Ma un accenno alla festività religiosa lo debbo pur fare per articolare il discorso che sto affrontando.

Epifania deriva dal greco antico ἐπιϕάνεια che significa manifestazione, in questo caso del divino.

Ma ha perso di significato per una serie di circostanze che trovano nella Chiesa la principale artefice di questa debacle spirituale perché non sa più trasmettere il valore della parola evangelica e tramutando tutto in una questione non di fede, ma politica perché anche tale organizzazione si sta appiattendo sul politicamente corretto.

Avvenire è il quotidiano della Conferenza episcopale italiana e di certo non possono collaborare persone che non siano in odore di Cristo (e di Marx aggiungo io) a motivo del quale non potrò mai essere ospite di tale quotidiano.

In linea astratta tale quotidiano dovrebbe essere equidistante e incarnare al meglio il credo del mio amato don Primo Mazzolari: Non guardo a destra non guardo a sinistra, ma guardo in alto.

Una frase che, all’esito degli articoli di tale giornale, fa sbellicare dalle risate anche i miscredenti, figuriamoci il sottoscritto che si atteggia a crociato della parola.

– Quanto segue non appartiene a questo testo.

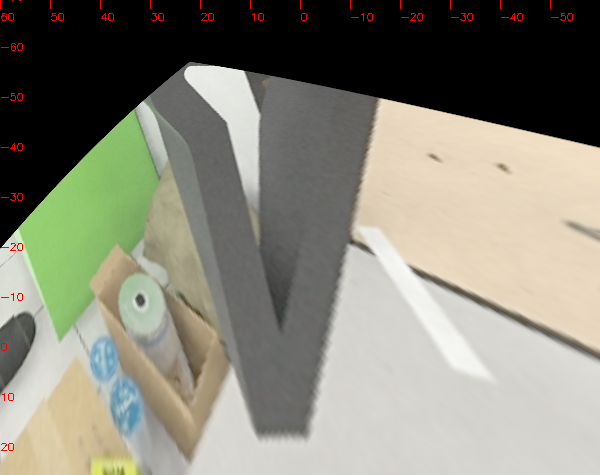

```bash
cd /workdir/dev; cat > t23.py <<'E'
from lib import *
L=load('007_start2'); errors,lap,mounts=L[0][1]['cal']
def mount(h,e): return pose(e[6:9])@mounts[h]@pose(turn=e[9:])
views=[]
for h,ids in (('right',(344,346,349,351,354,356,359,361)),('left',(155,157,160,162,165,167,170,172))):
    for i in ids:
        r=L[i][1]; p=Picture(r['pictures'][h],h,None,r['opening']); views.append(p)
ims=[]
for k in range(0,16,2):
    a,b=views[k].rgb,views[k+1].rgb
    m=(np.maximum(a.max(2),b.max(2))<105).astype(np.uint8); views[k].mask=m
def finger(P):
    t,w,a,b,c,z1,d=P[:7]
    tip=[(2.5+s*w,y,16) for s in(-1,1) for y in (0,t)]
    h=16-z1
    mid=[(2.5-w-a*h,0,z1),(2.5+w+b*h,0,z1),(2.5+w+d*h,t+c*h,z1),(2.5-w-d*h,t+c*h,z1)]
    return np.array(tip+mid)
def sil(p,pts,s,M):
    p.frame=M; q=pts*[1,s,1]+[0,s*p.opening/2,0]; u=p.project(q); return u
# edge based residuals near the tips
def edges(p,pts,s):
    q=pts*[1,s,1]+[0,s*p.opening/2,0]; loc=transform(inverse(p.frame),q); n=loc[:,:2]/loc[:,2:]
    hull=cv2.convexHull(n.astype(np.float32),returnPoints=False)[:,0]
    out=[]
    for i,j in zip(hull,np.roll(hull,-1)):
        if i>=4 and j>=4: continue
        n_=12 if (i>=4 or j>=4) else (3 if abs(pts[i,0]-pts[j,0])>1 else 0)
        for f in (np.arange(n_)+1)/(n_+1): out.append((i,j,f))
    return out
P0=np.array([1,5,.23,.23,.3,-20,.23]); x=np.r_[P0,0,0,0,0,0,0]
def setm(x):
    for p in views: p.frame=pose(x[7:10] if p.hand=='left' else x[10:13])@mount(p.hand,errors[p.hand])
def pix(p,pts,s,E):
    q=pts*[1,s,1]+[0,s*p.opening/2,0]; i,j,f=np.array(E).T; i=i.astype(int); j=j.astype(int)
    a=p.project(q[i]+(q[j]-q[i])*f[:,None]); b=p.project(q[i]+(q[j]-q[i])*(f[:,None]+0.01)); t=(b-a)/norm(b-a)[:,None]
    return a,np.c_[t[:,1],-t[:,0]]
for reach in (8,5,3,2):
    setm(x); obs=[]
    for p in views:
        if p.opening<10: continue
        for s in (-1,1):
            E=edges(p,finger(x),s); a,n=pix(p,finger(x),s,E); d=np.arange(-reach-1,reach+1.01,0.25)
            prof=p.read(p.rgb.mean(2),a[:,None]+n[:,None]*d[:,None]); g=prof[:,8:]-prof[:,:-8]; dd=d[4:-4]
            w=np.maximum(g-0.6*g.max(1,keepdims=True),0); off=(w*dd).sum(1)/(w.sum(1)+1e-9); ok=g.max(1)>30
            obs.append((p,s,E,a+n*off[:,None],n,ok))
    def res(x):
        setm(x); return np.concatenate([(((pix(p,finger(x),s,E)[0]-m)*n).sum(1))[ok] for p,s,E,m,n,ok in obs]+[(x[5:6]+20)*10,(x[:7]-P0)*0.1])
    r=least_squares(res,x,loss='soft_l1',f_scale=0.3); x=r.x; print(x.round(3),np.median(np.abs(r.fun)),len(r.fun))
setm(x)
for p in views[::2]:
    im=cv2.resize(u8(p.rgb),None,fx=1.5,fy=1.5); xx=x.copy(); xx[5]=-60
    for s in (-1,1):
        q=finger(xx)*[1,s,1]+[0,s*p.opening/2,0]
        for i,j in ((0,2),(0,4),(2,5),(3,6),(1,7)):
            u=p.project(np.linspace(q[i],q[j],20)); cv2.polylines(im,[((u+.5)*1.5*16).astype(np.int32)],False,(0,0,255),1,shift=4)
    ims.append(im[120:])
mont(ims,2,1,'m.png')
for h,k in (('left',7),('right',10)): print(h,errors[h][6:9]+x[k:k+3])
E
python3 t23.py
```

Ebbene, Simona Segoloni Ruta, docente all’Istituto Pontificio Teologico Giovanni Paolo II (mica pizza e fichi), in una intervista sul tale quotidiano ha affermato che la Sacra Famiglia è solo un quadretto devozionale e mettendo sostanzialmente in dubbio la verginità della Madonna con vaghi accenni al patriarcato che fa tanto tendenza.

Ora, seppur vero che tanti simboli del Cristianesimo sono stati tramandati dagli antichi romani e sul punto basti leggere Plinio il Vecchio e il suo Naturalis Historia o soprattutto Columella con il suo De re rustica, dall’altra significa che si è voluta preservare la tradizione tramutandola in devozione per mantenerla viva.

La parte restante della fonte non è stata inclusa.